One thing I know for sure, is that the most basic human needs are simple, and so is the pain when
the need is denied or unmet. Michigan poet and author Thomas Lynch, in his delightful little book
The Undertaking, tells about a friend of his, recently divorced, who threw himself into a frenzied
sequence of passionate and energetic love affairs, “the stuff memories are made of.” But after a
year or so of such encounters, Lynch poignantly observes, “Henry Nugent was hungry for love:
that unencumbered approval by another of your species for your presence in their lives.” [p. 70]
It is our simplest, most basic need, no matter who we are, regardless of our age, our status or
station in life, the size of our portfolio or retirement plan, the length of our resume — the simple
need to know that we matter, that our being here counts for something, that we have value: that
is to say, that we are loved. The CEO needs that; the homemaker, the cop on the corner and the
homeless woman, the young urban highly successful adult and the kid from Cabrini.
Kathleen Norris, best-selling author, teaches creative writing to elementary school children in
North Dakota. One day she asked the children to write about anything in the world they cared
about in whatever way they wanted, without worrying about spelling or punctuation or staying
between the lines and margins. A little boy who almost never participated in class discussions
stunned her by handing her a piece of paper on which he had written,
My Very First Dad
I remember him / like God in my heart
TE remember him in my heart / like clouds overhead
And strawberry ice cream and bananas / when I was a little kid
But the most I remember / is his love / as big as Texas when I was born.
The equally stunned teacher told Kathleen that the little boy had been born in Texas, and had
never known his father who skipped town the day he was born.
Norris pondered, “Who would have guessed that an ordinary boy, in an ordinary classroom in
North Dakota, was walking around with a love, a loss, as big as Texas in his heart?” [Cloister
Walk, “Exile Homeland and Negative Capability,” p. 53-57]
We make this business complicated.
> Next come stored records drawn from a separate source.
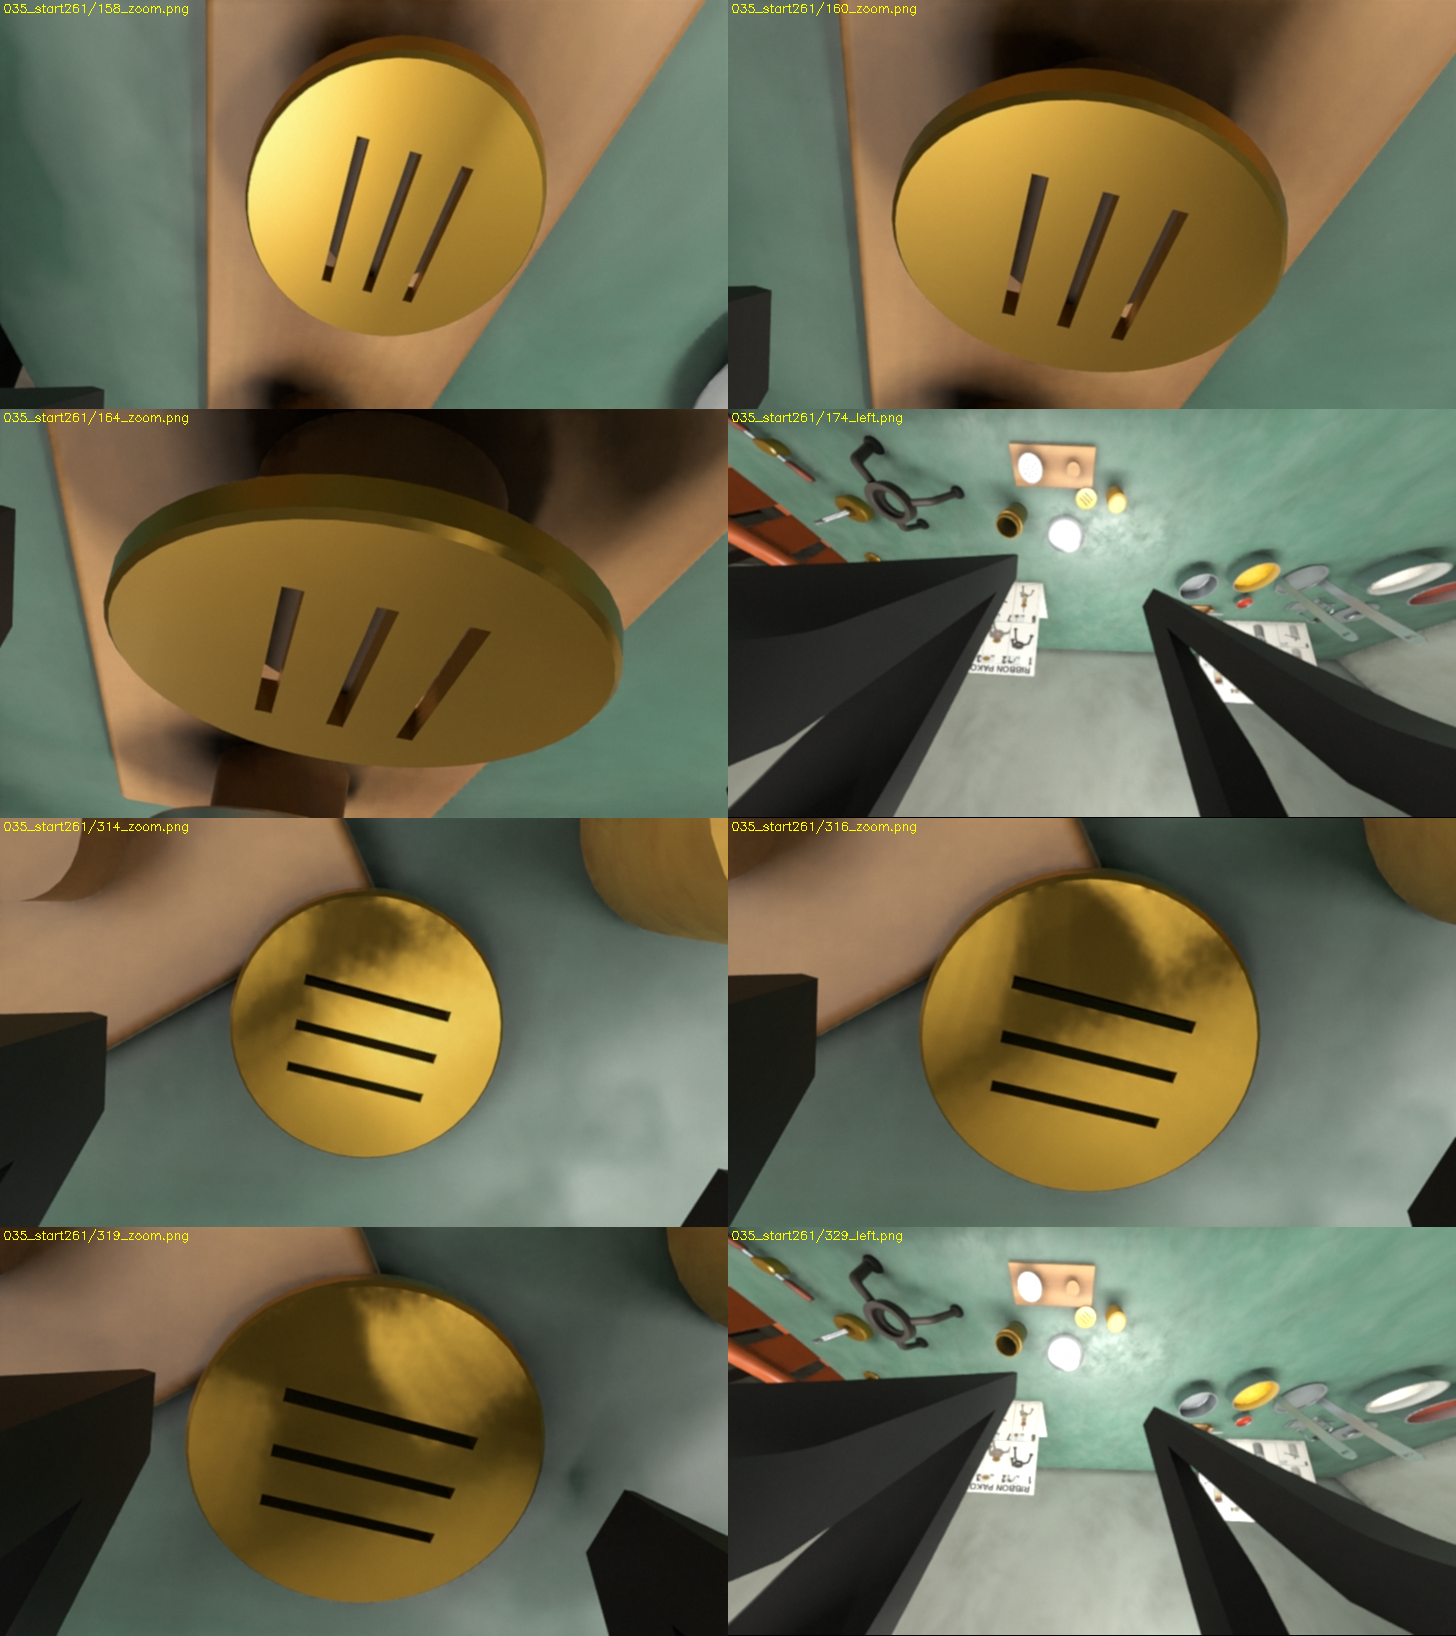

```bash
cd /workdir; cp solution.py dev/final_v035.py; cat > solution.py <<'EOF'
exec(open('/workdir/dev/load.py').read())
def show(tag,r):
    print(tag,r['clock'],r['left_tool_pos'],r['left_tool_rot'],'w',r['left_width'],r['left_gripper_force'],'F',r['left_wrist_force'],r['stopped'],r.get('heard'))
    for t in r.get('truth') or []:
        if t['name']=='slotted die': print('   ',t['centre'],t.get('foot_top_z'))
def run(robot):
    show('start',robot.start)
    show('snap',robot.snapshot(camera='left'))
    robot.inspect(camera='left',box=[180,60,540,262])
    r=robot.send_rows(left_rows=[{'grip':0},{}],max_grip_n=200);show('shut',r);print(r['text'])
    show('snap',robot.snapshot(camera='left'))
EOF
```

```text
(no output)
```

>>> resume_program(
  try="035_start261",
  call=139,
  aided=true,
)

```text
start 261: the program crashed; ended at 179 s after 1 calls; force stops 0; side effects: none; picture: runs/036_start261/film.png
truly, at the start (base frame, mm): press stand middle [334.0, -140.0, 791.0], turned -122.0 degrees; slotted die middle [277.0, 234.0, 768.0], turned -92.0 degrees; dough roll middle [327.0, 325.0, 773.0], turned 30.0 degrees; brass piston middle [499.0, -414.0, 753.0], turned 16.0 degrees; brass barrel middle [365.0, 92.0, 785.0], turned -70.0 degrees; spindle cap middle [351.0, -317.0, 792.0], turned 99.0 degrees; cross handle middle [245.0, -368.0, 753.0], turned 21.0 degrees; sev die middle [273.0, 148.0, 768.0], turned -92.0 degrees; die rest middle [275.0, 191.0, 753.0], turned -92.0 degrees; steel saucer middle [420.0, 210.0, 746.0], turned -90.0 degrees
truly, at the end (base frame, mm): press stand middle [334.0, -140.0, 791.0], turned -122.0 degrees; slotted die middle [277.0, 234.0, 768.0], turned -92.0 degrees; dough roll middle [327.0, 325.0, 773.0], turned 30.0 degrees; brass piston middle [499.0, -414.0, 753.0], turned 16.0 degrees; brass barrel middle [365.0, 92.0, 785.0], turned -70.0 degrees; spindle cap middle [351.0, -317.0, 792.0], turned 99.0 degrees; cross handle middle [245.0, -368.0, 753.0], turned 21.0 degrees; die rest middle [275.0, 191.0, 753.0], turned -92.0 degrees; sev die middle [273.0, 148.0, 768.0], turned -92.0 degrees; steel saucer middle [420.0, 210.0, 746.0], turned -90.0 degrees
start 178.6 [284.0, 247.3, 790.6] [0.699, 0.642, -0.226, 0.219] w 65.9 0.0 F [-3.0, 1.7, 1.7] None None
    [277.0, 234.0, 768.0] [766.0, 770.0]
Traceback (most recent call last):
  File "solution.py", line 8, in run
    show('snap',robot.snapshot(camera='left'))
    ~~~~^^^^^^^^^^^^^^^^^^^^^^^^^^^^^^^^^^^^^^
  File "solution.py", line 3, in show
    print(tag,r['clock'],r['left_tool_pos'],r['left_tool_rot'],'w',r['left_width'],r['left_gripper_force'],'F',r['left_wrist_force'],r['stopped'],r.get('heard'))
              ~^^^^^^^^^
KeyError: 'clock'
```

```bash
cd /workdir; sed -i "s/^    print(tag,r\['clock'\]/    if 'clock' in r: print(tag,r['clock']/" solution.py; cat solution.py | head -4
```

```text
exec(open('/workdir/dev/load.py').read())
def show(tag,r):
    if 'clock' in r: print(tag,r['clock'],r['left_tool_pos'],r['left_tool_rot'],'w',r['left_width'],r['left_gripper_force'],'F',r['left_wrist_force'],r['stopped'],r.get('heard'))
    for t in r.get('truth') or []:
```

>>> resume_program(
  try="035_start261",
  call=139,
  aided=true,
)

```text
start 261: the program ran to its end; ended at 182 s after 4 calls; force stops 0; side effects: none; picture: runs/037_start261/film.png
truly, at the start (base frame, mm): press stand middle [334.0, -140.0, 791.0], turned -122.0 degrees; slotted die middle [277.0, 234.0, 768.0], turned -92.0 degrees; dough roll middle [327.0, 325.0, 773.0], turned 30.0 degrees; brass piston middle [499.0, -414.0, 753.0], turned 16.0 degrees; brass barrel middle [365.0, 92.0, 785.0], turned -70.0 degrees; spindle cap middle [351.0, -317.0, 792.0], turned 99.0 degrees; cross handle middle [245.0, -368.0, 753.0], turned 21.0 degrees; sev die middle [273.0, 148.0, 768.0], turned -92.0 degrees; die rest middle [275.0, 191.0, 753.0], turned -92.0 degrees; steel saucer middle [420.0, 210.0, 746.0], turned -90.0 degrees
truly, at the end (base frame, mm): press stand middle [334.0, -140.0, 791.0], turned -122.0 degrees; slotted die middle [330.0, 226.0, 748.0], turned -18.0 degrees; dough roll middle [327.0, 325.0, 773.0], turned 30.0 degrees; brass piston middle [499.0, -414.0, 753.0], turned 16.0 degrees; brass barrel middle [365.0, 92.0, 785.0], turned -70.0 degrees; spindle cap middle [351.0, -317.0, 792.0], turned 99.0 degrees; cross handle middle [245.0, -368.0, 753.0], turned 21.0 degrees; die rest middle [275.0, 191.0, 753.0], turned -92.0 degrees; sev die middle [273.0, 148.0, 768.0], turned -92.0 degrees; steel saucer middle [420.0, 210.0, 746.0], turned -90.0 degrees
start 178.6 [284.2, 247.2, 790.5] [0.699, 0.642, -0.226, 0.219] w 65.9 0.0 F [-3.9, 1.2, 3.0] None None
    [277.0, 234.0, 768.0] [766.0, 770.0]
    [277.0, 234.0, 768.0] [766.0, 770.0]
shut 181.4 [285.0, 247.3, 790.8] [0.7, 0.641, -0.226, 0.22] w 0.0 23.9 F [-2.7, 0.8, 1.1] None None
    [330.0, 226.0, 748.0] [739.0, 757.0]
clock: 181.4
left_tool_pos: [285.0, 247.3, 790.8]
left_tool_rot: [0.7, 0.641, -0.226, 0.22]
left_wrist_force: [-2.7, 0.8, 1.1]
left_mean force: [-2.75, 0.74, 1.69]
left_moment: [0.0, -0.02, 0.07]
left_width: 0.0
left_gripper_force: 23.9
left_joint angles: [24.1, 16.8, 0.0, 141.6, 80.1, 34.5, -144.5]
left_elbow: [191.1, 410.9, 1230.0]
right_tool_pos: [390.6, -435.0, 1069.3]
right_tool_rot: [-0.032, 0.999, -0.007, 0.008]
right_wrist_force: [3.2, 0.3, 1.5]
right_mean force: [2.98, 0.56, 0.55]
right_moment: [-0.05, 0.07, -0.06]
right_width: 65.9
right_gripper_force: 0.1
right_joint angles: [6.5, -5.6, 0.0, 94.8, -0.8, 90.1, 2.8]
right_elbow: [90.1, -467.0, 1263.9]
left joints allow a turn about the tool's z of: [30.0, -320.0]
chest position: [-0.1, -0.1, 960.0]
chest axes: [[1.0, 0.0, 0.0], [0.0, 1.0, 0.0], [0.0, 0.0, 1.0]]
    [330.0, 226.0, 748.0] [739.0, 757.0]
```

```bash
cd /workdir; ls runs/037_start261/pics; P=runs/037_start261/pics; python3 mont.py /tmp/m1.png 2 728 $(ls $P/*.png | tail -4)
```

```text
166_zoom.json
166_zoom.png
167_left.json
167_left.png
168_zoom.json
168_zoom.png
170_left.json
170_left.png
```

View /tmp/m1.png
We load up the holiday season with activity that borders on
frenzy. We place more demands on ourselves and on others than at any other time of year. We
hope and yearn and sometimes demand that this season produce joy, happiness and peace. And
the essence of it all is that God comes simply into the world and into your life and mine, not so
much in response to the frenzied complexity of the celebration, but in simple love to respond to
our basic needs.
God comes precisely to address your need to know that you matter.
God’s love is born in your heart precisely where you need to know that you are accepted and
wanted and loved by the one who gave you breath and life.
God’s love is born where your loss is simplest and deepest and most profound, “‘a love or loss the
size of Texas in your heart.” Ifyou have lost someone, if there will be an empty chair in the
family circle this year, you will feel that pain more deeply, but you will also be touched by the
healing grace of God’s love in the birth of the child.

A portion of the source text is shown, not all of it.